Archive for the ‘UNESCO Sites’ Category
August 29, 2006
Persepolis is a wonder in the middle of the Valley 40 km from Shiraz. To get here could be not that simple unless you’re willing to pay a lot with this private taxi that will take you at least 4000% plus the original price of the whole trip.
Persepolis is a palace and tombs complex from the 5century BC and was house of Emperor’s like Darius I and
Xerxes. In this complex you still can see historical engravings and ancent writings with the big things made by the ancient empire.
Darius I had his reception hall in the Palace of 100 Columns and consist in the biggest palace of whole Achaemenian period and has the largest hall of the ancient city of Persepolis it self.

How to get there
Get a bus from Shiraz direction Marv Dersh and from here take a taxi (6km) to the Persepolis complex.
Bus 2500Rials
taxi 3000Rials (they will ask you for 10000/20000, but you have to know how to deal this. Locals pay 1500/2000 so 3000 will be a good deal for them.
Posted in Iran, Middle East, UNESCO Sites | No Comments »
August 29, 2006
The official name of the Imam Square is “Maidan-e-Naghsh-e-Jahan” which means Square of the World Portraits. In 1598, Shah Abbas I changed the capital to Isfahan and with large-scale city plans, began the construction of a new urban city.
This huge square is 512 m from north to south and 159 m from West to East. This makes the perfect relaxing plans if you’re up to relax times of course. The sun set get to be amazing to enjoy in this square and the sun goes down in the nearby Zagros Mountains.

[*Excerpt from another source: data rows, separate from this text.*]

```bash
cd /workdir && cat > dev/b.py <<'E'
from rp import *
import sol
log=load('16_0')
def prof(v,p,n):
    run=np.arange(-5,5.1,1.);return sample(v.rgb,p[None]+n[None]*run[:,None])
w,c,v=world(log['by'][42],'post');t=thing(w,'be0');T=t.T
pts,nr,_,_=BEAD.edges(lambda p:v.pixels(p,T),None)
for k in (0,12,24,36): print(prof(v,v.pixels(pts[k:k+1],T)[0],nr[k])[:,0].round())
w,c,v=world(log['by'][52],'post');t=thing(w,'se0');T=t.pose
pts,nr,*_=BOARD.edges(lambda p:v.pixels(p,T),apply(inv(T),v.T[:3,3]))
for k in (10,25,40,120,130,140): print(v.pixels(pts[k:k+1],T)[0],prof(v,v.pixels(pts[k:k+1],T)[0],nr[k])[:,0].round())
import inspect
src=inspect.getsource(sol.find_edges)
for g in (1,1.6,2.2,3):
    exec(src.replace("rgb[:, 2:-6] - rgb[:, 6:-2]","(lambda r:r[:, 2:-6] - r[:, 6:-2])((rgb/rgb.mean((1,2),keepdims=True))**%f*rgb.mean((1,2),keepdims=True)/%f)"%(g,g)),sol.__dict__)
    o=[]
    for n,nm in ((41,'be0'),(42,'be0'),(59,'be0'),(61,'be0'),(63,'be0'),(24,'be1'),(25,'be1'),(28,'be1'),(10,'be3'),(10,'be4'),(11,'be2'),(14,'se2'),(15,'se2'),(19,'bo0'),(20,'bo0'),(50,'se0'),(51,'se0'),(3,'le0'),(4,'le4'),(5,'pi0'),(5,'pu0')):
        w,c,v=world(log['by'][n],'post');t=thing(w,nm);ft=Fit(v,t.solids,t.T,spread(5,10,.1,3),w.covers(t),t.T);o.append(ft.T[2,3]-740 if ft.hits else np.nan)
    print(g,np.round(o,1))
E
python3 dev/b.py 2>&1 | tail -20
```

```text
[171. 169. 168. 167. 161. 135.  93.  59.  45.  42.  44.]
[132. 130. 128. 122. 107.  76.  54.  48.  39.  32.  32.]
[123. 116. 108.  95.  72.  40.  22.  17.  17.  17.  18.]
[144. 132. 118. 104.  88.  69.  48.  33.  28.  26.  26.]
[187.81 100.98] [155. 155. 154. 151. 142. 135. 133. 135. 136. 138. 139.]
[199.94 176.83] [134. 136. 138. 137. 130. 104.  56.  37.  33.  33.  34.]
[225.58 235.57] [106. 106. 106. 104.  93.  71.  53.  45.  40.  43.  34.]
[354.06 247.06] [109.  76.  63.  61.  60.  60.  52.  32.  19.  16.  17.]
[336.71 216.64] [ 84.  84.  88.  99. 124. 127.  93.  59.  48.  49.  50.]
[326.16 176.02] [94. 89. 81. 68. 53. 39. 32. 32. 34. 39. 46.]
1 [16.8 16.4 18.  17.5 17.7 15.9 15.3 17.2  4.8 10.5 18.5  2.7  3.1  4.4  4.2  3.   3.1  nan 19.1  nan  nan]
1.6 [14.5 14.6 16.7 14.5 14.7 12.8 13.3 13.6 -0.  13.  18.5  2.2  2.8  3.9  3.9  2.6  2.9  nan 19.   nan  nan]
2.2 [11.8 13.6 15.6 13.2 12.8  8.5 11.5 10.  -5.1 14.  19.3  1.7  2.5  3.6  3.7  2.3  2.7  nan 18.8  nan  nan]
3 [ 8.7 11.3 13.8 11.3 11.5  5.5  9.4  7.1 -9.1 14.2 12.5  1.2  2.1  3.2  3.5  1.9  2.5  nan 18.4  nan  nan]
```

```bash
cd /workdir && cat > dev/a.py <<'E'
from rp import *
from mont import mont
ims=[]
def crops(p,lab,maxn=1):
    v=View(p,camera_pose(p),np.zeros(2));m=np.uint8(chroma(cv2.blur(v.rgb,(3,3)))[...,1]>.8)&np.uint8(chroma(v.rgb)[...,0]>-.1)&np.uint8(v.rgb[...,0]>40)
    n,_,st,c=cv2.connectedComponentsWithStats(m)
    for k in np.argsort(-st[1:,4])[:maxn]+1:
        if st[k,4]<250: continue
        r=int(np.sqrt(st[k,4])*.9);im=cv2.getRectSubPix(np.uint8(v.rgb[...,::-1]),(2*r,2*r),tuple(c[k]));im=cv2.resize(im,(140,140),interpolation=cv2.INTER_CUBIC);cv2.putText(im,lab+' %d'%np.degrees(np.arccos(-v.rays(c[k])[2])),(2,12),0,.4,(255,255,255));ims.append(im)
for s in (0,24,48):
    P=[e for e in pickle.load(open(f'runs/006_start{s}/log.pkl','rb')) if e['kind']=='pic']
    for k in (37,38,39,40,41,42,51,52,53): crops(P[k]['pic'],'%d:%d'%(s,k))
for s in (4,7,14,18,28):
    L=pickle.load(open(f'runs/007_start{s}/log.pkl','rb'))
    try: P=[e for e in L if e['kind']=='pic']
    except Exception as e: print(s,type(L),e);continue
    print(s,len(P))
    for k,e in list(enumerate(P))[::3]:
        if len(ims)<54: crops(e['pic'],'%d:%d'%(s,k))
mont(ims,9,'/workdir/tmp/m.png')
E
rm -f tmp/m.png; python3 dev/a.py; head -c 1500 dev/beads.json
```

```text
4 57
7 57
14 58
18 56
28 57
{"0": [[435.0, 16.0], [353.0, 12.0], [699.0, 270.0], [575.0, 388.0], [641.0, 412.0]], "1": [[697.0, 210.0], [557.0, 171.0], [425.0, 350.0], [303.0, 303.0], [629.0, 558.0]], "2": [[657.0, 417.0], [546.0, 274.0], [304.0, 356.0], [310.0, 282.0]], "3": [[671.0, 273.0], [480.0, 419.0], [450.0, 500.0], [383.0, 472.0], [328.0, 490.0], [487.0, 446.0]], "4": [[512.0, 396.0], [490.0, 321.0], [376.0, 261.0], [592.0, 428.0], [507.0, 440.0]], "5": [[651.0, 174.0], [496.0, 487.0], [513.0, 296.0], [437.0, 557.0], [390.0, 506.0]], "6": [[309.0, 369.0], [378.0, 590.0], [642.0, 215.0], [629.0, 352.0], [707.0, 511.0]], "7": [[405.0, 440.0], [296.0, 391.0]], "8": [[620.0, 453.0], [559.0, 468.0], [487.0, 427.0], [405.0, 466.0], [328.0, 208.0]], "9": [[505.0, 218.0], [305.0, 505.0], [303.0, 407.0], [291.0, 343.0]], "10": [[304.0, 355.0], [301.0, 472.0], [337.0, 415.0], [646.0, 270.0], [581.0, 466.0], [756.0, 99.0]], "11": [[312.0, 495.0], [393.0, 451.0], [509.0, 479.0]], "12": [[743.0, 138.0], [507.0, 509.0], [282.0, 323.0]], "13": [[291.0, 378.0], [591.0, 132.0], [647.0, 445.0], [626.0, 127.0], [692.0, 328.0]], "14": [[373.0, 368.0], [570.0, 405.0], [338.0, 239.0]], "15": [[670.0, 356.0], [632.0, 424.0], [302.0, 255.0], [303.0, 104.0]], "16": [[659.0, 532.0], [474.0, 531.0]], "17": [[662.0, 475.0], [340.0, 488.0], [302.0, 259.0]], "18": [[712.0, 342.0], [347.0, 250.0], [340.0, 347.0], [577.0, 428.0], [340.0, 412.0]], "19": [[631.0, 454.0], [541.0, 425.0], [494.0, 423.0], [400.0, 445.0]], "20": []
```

All the tiles on the nearby mosques and madrassas get a special colour during sun set when also the square light are turn on. You can enjoy this moment gong to one of the few tea houses terraces that exist on the square. These tea houses are also Xixa houses where you can smoke flavoured tobacco.
Posted in Esfahan, Iran, Middle East, UNESCO Sites | No Comments »
August 29, 2006
The night view from the Sio-Seh Pole bridge is indeed something you have to experience. During the night this usually gets a off tourist zone and get full with young people that use the place to interact with each other, lovers come to visit away from public eyes etc…
As you can see on the photo lots of action is going on, people walk along the river bank, some tea and xixa houses are also located in the bottom part of the bridge.

Posted in Esfahan, Iran, Middle East, UNESCO Sites | No Comments »
August 29, 2006
Sio-Seh Pole means thirty three arches, and was also called Allahverdikhan Pol, after the architect who built it in 1600. The bridge is about 300 meters in length and makes the perfect attraction for Irani local young people that choose this place to walk and look at each other. This is the lovers point where girls come very well dressed to look at boys and boys come also well dressed to look at girls.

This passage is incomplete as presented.